Well I failed the blood test yet again. Their diet, which I followed religiously, did nothing (OK, it dropped my sugar 2 points, but it is still over their standard, and it is still under the national standard). I took my sugar at home 30 minutes prior to their test and it was much lower. So either my meter is broken or their results are bullshit. It makes no sense for my sugar to go up in half an hour when I'm fasting.
I am done with this. I think I'm going to point out to them that I have no symptoms of diabetes and I will respectfully decline diabetes care. I have my two weeks of normal readings to show them - normal from day one, before I'd started the diet. They have no case except their overcautiousness. This is doing nothing for me except making me far more stressed out than I should be, and making me sicker and sicker with worry and with lack of food. It has to stop. They are just going to have to leave me alone.

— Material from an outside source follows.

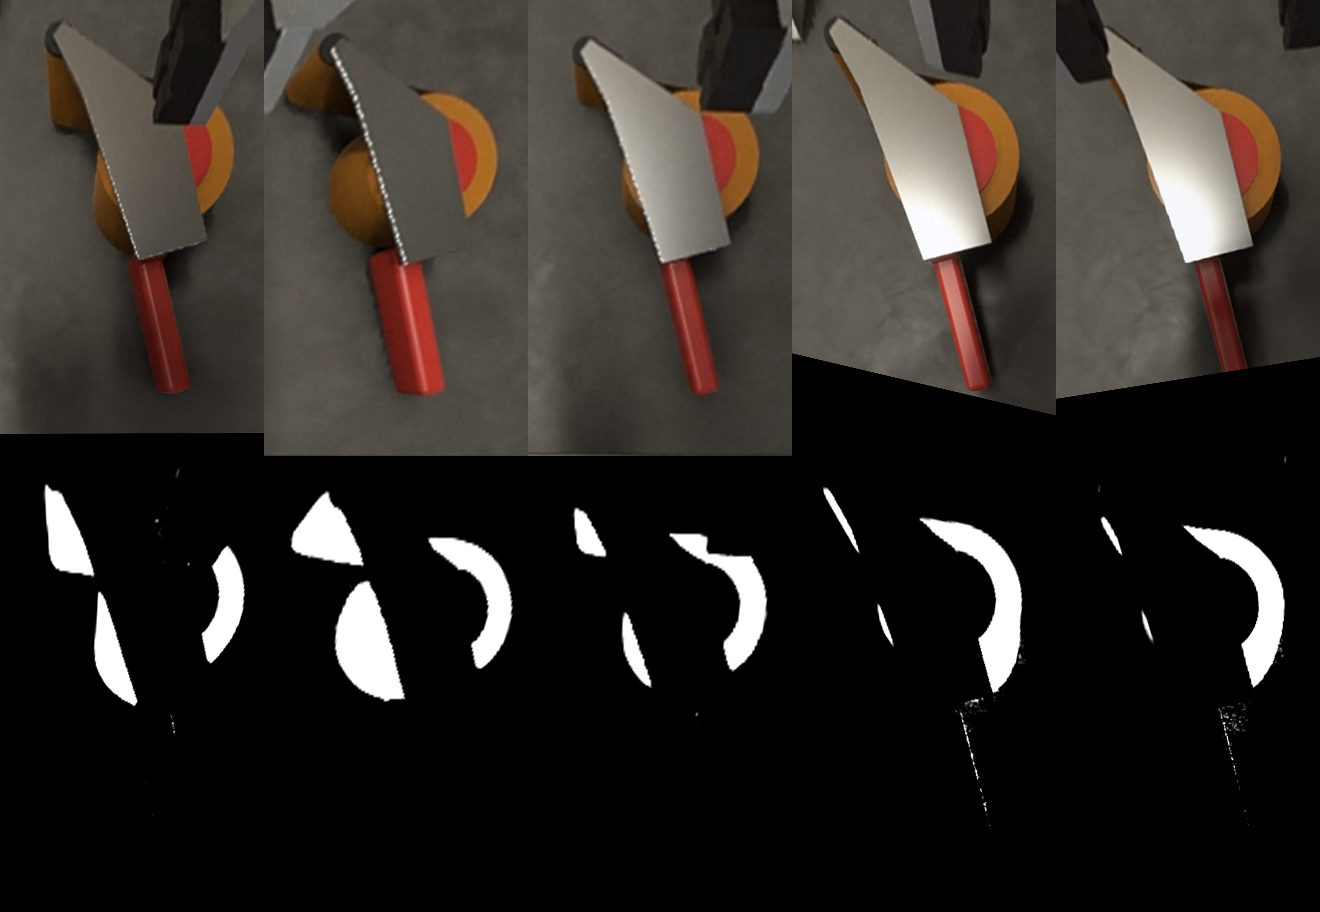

I'm so disappointed. I prayed so hard for this to work out easily, for my body to cooperate. I checked my own readings and they were fine. But I go into that damn lab and the numbers just go up. There's nothing I can do. It's the same with my blood pressure. I'm just always high.
And you know, yesterday I had a really scary experience that makes me wonder if I'm going to be terrible at this whole parenting thing. I told a friend I'd watch her kid for a minute. It was 15 minutes, actually. So when the friend left the kid started screaming, of course - she was left alone with me, who she doesn't know, in a house (mine) she'd never been in. And even though it was only about 5 minutes before J walked in and distracted her, and we found ways to keep the screaming down to every few seconds by sticking kitchen implements in her face and feeding her cheerios, even in those 5 minutes when she wouldn't stop crying I simply wanted to put her down and leave the room. It took all my will power not to cover her mouth with my hand. I couldn't talk to her. Yet when I tried to put her down she asked to be picked up. I don't know why she wanted me, the stranger, to pick her up. She kept screaming when I picked her up. And I realized that I still really don't like kids at all. I thought I did, but in fact I really hate how uncontrollable they are. I don't think it's at all right, but I do understand why people shake babies. You can't make them stop. You can't do anything. You are helpless. I have never felt so helpless, and it didn't make me feel like a failure, it made me want to get rid of her. Thank God it was only a couple of minutes, but come on, I can't even go a couple of minutes? I'm completely screwed.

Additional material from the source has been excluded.